After discovering Thelwall’s waterfall, Judith Thompson decided to visit a local library in Derby before heading home. “I only had less than two hours in Derby… I was supposed to have lunch with this distant relation of Thelwall’s.” In the recesses of Derby’s local studies library, Dr. Thompson discovered a box of Thelwall’s “juvenilia.”

As it turned out, the label wasn’t quite accurate. “It wasn’t juvenilia. It was actually 1,000 pages of complete poems, some of them never before known.” The writings in Thelwall’s Pandora box “went right from his earliest days and up to 1827, 1828.” (He died a little later, in 1834.)

As is only appropriate to such a story, there is a whiff of scandal in the contents of Dr. Thompson’s discovery. “In the manuscript, one of the things I noticed was really quite a lot of overheated, overwrought love poetry… (Thelwall) wrote an awful lot of poems to the young women who were in the audience (at his speeches)... I call them fan club poems.” When Thelwall’s wife died, “He remarried very, very quickly—unpleasantly, scandalously quickly. And he married one of his pupils.” Thelwall’s bride was a 17-year-old actress. He was 52.

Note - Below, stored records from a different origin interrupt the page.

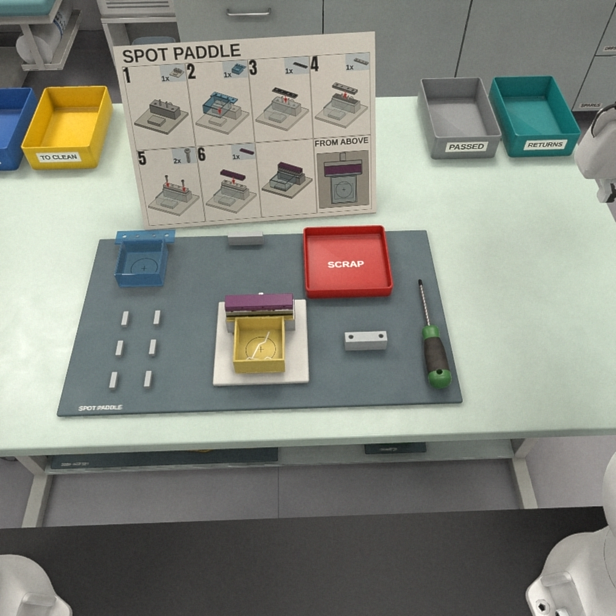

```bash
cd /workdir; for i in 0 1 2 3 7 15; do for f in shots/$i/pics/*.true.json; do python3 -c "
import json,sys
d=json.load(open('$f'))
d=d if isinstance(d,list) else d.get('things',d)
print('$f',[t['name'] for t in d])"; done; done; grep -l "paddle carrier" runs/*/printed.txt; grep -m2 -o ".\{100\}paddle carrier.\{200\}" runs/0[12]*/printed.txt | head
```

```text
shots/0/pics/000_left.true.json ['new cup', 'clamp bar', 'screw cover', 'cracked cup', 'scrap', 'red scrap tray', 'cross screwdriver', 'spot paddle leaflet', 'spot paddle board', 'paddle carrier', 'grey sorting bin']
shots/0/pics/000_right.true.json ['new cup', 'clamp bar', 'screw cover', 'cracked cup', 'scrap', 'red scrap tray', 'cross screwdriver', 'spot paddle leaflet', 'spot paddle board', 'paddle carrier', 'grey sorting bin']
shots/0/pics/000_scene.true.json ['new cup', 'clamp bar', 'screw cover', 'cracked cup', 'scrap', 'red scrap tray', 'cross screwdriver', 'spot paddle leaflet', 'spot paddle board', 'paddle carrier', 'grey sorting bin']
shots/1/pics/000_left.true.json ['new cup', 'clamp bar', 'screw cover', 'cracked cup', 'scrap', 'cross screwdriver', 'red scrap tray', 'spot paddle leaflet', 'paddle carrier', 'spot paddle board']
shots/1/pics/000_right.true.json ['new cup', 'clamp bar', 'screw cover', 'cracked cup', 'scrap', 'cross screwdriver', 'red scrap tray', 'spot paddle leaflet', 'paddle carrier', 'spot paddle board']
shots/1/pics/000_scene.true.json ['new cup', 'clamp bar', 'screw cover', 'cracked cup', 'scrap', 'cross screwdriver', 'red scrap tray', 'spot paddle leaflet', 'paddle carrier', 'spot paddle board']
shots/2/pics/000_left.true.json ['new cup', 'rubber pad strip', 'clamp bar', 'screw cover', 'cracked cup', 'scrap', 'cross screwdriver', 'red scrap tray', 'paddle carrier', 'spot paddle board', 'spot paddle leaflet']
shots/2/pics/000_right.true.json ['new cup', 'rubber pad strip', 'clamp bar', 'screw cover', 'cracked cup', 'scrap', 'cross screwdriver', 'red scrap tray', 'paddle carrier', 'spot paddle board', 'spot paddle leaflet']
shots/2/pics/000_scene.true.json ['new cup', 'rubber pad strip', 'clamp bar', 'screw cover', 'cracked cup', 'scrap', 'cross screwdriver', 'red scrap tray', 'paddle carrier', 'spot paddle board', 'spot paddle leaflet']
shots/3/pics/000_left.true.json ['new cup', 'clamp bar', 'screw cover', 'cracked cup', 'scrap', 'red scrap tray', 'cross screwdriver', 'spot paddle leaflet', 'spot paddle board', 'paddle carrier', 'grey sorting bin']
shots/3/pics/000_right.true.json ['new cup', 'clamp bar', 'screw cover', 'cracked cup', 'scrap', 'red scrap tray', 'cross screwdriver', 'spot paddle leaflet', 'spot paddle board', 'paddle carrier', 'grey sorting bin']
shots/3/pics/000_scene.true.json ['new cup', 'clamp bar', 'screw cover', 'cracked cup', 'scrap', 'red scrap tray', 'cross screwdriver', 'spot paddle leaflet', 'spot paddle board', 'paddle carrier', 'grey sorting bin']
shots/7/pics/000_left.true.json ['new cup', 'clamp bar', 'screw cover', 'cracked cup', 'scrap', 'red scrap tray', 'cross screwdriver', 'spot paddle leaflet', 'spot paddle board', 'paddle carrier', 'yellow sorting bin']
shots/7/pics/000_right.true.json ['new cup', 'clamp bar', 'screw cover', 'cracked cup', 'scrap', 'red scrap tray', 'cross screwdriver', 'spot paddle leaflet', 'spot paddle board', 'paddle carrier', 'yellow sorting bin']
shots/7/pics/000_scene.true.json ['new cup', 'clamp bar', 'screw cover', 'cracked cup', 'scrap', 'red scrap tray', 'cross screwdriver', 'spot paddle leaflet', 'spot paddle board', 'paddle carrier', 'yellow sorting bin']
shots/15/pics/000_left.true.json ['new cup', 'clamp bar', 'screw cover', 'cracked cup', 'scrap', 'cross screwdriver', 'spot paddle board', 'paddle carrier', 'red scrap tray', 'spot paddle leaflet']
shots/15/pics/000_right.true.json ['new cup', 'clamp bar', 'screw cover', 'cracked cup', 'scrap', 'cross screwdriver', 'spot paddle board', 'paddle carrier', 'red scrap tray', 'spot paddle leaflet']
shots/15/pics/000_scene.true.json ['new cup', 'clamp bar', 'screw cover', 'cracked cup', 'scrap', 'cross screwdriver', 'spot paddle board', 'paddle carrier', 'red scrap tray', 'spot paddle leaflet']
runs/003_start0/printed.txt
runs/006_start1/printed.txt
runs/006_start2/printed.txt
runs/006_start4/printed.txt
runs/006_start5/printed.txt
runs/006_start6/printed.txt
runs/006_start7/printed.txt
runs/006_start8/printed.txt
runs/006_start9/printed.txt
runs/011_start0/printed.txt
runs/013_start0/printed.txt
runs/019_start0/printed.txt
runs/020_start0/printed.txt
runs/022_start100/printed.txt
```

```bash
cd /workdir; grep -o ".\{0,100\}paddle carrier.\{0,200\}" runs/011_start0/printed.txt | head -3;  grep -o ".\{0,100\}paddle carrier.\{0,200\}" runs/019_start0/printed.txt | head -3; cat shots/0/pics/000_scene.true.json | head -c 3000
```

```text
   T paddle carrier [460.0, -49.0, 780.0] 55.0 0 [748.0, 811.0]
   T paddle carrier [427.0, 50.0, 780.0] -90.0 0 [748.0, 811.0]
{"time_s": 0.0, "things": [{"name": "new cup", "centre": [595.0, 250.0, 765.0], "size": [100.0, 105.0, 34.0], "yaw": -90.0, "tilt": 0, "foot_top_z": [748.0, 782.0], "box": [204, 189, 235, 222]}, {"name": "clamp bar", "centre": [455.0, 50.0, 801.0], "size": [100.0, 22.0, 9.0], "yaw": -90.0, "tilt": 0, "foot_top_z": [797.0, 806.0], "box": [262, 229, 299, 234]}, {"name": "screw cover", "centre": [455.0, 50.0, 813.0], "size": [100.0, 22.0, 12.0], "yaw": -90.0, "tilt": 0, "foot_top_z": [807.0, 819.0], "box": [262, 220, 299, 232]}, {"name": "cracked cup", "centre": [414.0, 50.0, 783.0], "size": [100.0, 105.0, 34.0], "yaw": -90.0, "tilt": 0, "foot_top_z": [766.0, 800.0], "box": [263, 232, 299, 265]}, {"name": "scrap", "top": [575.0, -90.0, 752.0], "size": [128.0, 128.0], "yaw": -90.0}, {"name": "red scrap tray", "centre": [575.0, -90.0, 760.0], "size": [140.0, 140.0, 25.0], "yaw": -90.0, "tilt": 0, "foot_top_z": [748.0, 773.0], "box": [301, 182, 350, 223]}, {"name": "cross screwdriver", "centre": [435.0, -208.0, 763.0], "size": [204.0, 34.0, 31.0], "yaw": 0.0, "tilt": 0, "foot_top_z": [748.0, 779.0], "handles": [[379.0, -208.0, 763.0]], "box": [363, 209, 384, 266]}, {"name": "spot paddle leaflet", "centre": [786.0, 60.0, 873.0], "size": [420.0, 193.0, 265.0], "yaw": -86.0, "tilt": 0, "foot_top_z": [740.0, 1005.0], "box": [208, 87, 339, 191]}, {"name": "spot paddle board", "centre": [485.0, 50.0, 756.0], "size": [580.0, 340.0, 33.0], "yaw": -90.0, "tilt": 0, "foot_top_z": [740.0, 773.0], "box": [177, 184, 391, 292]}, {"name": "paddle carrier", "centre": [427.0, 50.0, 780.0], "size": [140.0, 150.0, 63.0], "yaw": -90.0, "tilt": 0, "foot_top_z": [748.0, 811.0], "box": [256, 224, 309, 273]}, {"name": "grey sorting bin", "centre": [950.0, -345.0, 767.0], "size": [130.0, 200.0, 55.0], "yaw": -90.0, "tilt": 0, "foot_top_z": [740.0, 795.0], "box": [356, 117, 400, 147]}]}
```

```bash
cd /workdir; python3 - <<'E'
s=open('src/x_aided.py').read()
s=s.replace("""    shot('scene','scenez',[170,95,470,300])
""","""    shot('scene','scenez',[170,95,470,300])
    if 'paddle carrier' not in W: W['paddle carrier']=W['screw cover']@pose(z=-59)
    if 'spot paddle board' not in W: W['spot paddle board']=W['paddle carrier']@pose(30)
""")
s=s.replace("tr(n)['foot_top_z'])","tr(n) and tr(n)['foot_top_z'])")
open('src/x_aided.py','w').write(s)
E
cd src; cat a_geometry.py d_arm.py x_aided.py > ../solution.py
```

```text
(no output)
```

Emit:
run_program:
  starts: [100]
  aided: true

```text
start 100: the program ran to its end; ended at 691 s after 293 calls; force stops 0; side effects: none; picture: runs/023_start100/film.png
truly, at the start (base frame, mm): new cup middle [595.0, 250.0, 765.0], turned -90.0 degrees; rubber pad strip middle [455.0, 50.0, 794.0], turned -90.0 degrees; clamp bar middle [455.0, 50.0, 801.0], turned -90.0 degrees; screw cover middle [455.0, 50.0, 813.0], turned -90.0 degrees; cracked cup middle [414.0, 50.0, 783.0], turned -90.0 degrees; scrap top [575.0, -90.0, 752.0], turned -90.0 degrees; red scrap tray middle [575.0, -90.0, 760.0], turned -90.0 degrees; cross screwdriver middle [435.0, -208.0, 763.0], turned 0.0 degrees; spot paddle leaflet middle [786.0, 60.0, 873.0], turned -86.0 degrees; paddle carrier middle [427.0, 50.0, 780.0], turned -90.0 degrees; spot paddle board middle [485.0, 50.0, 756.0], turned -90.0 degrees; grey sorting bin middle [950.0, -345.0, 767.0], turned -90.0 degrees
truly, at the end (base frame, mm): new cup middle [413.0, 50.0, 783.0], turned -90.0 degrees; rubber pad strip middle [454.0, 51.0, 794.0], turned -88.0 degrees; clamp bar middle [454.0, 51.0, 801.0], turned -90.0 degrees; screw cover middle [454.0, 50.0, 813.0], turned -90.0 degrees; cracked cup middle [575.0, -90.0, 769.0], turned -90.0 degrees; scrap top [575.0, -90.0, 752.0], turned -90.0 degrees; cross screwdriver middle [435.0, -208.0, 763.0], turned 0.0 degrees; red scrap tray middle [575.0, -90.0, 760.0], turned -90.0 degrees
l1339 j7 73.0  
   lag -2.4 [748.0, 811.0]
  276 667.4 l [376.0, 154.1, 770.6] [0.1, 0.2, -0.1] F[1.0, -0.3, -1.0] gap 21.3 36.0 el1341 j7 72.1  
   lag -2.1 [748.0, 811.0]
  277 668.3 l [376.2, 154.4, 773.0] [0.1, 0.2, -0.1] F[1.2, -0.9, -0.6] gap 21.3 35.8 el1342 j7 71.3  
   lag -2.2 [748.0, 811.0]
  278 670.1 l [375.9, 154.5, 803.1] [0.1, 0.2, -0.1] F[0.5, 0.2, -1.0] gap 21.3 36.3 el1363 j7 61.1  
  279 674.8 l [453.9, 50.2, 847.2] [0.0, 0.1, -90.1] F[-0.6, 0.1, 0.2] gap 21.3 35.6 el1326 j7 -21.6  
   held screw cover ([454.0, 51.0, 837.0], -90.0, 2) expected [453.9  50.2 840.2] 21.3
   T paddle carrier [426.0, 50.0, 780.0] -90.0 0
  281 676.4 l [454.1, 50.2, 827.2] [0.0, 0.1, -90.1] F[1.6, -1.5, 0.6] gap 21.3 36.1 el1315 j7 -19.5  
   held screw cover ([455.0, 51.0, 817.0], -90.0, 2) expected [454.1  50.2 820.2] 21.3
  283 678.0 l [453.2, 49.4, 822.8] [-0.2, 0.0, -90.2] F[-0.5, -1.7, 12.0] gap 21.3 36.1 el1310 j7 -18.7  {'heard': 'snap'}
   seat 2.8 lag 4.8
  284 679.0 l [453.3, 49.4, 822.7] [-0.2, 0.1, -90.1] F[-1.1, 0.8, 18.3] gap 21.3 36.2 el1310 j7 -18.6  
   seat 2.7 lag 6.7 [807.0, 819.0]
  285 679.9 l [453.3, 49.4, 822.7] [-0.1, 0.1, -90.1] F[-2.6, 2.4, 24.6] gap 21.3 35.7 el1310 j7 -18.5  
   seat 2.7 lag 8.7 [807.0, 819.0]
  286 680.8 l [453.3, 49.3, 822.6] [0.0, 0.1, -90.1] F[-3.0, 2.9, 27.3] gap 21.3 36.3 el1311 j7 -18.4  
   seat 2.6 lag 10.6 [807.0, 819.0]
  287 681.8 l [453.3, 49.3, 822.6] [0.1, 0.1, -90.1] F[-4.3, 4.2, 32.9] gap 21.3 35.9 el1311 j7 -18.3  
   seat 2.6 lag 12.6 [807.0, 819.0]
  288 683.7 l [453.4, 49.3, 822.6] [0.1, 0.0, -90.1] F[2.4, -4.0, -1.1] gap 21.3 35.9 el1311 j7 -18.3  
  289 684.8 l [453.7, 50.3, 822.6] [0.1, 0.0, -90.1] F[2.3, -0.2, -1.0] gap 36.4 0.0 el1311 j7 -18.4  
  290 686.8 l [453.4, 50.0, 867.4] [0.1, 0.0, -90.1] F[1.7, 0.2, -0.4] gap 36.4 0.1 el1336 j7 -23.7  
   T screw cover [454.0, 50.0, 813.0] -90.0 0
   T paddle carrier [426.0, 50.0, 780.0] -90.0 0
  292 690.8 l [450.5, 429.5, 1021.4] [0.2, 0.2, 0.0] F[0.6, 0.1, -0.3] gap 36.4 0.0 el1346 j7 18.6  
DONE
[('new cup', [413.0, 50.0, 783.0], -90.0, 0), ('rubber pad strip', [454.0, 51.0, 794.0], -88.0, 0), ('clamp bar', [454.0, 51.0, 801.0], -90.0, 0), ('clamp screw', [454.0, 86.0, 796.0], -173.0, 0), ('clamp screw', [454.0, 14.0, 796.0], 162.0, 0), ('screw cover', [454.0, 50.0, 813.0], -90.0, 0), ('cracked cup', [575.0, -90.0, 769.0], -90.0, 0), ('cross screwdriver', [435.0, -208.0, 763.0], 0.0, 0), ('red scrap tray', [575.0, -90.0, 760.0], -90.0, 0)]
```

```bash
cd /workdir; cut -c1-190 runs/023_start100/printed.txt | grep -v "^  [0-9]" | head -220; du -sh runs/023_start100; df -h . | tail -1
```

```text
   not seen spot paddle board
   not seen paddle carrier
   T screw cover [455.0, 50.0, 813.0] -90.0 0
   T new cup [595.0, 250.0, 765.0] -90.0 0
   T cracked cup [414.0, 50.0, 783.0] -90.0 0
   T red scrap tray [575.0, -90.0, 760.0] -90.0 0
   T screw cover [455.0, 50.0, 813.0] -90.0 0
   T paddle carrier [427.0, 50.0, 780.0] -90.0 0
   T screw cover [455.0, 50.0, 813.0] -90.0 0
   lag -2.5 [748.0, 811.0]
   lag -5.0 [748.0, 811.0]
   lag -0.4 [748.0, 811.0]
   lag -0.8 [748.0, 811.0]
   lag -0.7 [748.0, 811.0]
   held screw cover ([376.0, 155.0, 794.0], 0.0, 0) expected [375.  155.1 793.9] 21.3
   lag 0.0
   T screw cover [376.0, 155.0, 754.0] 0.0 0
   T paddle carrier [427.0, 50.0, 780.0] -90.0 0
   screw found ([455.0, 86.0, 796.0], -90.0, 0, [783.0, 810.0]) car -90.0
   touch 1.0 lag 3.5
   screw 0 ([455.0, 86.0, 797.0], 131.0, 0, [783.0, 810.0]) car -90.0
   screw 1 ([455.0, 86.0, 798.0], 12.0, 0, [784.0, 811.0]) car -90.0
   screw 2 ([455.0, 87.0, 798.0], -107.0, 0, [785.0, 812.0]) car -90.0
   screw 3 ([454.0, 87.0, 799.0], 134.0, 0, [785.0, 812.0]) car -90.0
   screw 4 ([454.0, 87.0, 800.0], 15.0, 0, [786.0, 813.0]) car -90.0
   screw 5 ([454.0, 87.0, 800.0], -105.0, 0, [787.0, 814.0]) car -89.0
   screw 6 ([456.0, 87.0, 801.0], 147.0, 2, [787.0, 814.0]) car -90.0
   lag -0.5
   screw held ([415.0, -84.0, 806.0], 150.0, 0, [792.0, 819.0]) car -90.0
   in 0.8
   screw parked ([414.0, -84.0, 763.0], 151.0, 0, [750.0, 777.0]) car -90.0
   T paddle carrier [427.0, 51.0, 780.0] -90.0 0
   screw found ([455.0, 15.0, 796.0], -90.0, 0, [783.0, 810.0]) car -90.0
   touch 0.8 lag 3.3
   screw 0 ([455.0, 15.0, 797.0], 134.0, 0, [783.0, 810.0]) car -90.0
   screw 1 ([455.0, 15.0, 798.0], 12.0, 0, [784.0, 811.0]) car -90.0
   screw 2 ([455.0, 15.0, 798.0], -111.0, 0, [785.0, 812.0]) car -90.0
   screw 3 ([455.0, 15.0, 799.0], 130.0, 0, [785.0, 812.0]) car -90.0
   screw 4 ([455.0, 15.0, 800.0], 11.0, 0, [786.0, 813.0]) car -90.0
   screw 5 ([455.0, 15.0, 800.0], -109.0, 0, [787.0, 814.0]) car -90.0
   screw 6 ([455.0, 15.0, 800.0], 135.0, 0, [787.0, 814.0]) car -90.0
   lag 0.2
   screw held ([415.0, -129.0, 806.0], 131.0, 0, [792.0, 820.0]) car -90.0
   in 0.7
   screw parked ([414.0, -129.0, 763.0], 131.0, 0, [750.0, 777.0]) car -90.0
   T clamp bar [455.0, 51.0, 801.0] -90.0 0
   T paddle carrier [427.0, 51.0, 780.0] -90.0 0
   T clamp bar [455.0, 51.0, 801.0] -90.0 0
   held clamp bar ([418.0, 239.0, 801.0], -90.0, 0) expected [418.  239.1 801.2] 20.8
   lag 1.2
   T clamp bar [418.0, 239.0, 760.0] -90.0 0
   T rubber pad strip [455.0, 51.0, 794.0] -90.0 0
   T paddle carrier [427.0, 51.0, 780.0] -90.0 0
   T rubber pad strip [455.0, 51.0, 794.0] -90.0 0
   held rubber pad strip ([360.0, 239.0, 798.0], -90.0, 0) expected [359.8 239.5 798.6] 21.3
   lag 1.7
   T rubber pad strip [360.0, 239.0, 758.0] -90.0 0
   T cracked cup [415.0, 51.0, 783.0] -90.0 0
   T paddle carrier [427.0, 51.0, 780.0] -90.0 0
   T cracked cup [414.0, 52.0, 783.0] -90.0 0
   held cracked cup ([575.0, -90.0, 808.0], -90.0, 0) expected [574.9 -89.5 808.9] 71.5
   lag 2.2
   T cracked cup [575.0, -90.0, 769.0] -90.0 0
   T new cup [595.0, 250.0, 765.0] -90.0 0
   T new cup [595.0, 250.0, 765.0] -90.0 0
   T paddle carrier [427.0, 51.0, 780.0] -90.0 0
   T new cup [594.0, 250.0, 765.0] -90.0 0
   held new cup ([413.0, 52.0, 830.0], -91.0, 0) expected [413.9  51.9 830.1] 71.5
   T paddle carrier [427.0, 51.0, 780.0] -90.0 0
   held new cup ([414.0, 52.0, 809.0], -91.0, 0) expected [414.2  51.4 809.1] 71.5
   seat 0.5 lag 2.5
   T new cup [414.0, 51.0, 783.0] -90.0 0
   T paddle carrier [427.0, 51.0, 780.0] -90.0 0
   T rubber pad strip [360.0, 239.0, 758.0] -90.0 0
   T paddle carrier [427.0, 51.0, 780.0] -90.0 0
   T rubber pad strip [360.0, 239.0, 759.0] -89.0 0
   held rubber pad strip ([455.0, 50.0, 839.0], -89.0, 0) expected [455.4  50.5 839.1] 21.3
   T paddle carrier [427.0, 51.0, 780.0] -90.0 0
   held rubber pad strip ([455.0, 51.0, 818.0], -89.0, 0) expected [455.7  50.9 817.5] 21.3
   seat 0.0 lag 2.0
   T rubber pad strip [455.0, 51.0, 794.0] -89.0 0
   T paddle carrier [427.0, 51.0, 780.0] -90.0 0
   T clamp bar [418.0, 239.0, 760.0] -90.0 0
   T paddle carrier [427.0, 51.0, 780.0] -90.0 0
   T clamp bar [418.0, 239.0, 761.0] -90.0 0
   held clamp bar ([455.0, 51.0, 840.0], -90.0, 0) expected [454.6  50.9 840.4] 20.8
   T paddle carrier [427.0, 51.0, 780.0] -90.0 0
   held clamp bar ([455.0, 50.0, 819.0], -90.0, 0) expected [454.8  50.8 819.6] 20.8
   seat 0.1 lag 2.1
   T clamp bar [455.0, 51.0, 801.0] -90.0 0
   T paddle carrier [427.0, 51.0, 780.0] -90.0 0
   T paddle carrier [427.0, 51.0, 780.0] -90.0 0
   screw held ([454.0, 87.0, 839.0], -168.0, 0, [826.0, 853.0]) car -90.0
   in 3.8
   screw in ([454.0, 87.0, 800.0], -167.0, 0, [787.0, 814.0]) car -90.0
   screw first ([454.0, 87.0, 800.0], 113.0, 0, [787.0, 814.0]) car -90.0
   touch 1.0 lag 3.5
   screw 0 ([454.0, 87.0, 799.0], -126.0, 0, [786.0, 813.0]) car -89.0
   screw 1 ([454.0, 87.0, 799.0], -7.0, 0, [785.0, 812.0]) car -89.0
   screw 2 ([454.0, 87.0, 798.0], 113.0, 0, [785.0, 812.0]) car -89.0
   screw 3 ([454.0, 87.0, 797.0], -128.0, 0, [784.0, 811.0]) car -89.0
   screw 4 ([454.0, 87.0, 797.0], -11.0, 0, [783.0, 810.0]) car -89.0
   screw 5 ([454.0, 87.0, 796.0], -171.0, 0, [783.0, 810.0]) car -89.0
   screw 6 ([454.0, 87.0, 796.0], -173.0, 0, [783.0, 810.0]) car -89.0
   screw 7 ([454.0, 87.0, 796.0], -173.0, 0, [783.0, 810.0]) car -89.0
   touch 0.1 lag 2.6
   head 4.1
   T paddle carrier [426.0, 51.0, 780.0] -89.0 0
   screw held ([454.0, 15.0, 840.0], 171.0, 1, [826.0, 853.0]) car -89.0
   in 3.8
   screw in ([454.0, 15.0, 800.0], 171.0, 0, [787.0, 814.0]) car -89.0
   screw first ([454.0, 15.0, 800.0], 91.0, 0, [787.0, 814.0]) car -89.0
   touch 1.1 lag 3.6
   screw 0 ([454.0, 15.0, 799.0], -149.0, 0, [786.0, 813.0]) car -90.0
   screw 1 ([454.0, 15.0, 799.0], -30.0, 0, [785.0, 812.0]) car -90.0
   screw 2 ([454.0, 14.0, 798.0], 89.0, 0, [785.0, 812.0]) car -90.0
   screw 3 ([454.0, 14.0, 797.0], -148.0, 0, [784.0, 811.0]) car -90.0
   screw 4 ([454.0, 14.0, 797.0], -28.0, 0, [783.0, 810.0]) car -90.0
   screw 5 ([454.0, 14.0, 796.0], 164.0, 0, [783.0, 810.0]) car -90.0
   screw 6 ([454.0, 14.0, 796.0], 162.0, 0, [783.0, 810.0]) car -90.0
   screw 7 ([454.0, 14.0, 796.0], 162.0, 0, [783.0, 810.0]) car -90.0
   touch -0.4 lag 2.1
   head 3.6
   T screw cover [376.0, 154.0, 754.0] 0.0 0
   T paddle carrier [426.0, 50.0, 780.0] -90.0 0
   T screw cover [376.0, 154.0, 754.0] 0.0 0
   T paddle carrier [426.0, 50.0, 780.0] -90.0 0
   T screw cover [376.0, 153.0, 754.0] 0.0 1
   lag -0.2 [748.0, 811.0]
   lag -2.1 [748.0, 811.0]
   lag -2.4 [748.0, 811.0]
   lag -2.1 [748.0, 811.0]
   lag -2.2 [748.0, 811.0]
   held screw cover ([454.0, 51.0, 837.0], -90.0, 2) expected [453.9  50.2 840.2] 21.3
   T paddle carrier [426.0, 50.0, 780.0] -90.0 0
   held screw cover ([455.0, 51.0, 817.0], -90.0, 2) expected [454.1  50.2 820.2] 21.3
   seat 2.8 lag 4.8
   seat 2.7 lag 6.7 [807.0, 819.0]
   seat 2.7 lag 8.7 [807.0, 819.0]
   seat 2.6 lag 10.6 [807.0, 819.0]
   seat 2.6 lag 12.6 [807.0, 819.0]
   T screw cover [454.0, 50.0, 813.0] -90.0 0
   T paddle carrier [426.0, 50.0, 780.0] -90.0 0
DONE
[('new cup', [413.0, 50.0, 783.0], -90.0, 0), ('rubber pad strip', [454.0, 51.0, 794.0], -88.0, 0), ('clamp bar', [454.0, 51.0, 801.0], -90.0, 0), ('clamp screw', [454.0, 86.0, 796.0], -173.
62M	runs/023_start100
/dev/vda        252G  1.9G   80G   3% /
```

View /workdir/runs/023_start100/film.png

Not quite as exciting as Thelwall’s November-May romance was the excruciating amount of time Thompson and assistants spent in photocopying every page of Thelwall’s manuscript, microfilmed by the librarian back in Derby.

Now, she plans to publish Thelwall’s new material – verse that has waited 200 years to fall into the right hands. “I’m working on a (book of) collected poems of Thelwall… there’s very little knowledge now of Thelwall as a poet.”

John Thelwall has been Dr. Thompson’s lifelong obsession, and now “editing this stuff and getting it out there has become kind of my full-time job.” She is organizing a conference on Thelwall, to be held at Dalhousie next October, and “before I finish my career, I would like to take a stab at the biography.”

Judith Thompson made an once-in-a-lifetime discovery—twice. But she isn’t finished, at least not if she wants to write a biography to rival Charles Cestre’s. After all, Dr. Thompson reminds me—eyes glinting mischievously—she still hasn’t found those six boxes.